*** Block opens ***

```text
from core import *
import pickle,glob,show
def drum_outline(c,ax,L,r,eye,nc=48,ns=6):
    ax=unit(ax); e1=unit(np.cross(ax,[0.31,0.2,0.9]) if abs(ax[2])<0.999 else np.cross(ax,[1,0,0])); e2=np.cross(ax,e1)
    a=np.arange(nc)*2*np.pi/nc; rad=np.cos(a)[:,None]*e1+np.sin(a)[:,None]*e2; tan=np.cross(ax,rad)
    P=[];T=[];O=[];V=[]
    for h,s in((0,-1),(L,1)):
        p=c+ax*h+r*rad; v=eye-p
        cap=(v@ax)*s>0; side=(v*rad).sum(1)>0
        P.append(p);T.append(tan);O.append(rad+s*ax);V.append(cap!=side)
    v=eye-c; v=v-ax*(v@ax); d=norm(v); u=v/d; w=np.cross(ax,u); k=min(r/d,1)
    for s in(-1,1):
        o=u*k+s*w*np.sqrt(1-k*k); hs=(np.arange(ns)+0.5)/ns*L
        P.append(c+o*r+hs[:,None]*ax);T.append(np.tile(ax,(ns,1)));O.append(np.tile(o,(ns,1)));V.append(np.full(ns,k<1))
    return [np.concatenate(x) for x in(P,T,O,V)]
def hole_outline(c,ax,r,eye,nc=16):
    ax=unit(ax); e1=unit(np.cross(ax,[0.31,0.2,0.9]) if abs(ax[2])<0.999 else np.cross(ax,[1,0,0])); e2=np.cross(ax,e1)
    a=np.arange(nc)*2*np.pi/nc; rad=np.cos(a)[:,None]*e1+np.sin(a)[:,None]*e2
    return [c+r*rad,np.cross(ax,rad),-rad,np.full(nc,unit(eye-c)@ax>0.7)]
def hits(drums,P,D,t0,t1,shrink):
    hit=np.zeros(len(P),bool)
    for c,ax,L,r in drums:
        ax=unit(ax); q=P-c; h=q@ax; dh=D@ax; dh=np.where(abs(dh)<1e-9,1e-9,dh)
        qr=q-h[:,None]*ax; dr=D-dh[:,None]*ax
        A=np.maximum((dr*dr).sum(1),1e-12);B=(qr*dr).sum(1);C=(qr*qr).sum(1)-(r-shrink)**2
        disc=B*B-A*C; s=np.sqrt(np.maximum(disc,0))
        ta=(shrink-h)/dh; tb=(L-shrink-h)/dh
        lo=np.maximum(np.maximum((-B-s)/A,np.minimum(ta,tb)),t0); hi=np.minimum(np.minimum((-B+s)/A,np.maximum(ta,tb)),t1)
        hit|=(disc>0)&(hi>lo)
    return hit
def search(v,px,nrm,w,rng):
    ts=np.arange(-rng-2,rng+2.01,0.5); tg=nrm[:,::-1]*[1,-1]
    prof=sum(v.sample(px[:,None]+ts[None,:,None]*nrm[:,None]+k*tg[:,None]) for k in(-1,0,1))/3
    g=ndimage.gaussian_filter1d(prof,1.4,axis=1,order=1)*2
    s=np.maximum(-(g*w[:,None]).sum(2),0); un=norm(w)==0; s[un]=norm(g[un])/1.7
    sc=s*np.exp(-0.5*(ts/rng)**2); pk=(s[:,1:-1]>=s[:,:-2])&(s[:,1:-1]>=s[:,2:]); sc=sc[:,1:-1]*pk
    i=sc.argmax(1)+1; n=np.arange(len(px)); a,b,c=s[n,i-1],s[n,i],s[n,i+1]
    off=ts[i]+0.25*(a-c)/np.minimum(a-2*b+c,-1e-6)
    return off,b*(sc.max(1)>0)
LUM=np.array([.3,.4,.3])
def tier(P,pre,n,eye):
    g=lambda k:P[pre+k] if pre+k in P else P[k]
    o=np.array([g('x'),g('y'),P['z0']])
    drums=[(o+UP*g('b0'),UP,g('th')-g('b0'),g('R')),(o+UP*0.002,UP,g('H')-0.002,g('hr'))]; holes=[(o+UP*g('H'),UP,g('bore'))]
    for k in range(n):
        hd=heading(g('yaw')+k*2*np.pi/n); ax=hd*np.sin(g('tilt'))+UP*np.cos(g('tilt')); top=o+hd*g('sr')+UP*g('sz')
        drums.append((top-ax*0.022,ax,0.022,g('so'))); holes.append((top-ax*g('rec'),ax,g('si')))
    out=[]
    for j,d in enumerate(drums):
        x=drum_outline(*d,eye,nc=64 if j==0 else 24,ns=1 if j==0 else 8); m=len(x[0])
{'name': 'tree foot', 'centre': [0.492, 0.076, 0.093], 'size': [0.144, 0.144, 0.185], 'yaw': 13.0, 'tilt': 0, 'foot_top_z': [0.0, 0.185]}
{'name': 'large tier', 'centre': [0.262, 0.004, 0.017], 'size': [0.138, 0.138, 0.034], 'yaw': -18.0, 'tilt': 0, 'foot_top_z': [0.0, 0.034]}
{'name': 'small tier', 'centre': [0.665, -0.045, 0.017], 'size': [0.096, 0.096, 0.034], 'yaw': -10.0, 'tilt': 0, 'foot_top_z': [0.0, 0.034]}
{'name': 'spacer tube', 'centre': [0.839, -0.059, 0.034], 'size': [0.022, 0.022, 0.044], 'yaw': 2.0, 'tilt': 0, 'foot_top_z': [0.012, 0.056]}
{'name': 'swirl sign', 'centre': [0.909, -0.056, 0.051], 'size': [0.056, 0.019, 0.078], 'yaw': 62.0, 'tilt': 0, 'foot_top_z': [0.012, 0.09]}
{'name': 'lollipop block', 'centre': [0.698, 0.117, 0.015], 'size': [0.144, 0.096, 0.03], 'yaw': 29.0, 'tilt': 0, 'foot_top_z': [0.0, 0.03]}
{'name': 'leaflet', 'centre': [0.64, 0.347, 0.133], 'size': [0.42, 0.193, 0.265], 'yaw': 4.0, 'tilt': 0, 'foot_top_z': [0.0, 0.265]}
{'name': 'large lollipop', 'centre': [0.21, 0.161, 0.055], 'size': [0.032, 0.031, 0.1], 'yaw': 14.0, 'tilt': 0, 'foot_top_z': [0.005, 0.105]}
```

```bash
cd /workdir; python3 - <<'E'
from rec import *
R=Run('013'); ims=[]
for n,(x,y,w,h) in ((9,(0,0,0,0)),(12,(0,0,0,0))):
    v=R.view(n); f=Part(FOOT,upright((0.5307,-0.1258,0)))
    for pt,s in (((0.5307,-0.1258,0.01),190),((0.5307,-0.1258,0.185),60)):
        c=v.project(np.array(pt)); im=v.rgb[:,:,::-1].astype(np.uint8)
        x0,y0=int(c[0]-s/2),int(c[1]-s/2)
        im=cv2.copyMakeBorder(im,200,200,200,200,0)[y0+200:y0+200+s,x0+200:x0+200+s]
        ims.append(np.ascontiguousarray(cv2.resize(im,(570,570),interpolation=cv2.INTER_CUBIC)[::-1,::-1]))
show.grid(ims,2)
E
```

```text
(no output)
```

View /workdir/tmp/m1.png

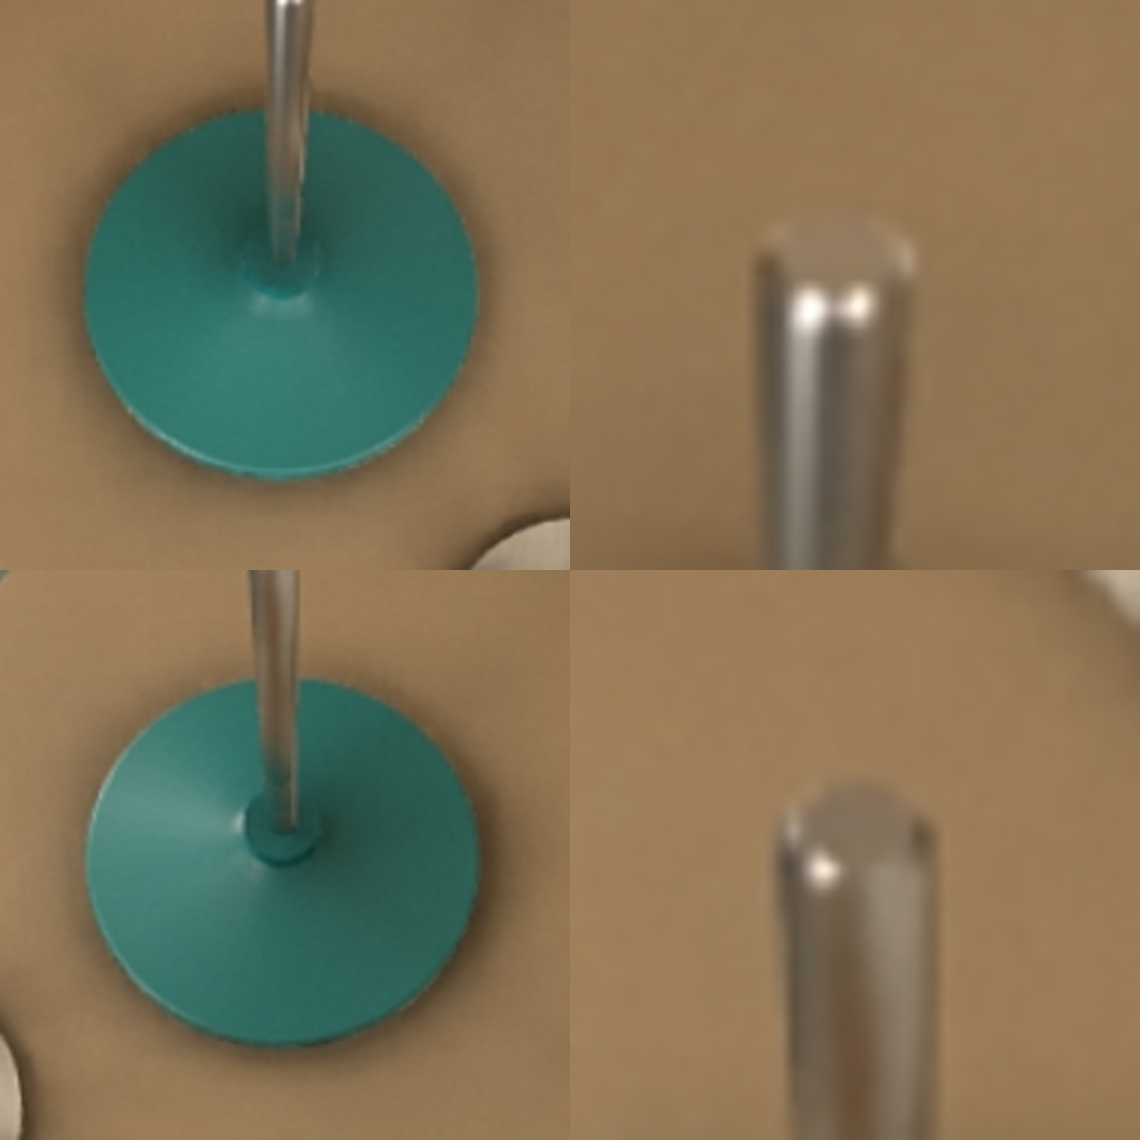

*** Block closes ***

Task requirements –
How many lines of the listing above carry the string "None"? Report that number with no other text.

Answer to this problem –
6